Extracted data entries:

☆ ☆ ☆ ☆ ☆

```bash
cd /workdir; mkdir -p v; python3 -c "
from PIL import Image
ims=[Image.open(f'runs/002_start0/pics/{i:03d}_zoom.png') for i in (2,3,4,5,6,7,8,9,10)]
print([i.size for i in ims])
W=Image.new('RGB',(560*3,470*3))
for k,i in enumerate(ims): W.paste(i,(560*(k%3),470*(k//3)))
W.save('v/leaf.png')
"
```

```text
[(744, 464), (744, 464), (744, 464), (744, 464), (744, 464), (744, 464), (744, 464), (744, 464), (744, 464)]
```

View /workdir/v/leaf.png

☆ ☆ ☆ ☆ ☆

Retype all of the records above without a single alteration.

```bash
cd /workdir; mkdir -p v; python3 -c "
from PIL import Image
ims=[Image.open(f'runs/002_start0/pics/{i:03d}_zoom.png') for i in (2,3,4,5,6,7,8,9,10)]
print([i.size for i in ims])
W=Image.new('RGB',(560*3,470*3))
for k,i in enumerate(ims): W.paste(i,(560*(k%3),470*(k//3)))
W.save('v/leaf.png')
"
```

```text
[(744, 464), (744, 464), (744, 464), (744, 464), (744, 464), (744, 464), (744, 464), (744, 464), (744, 464)]
```

View /workdir/v/leaf.png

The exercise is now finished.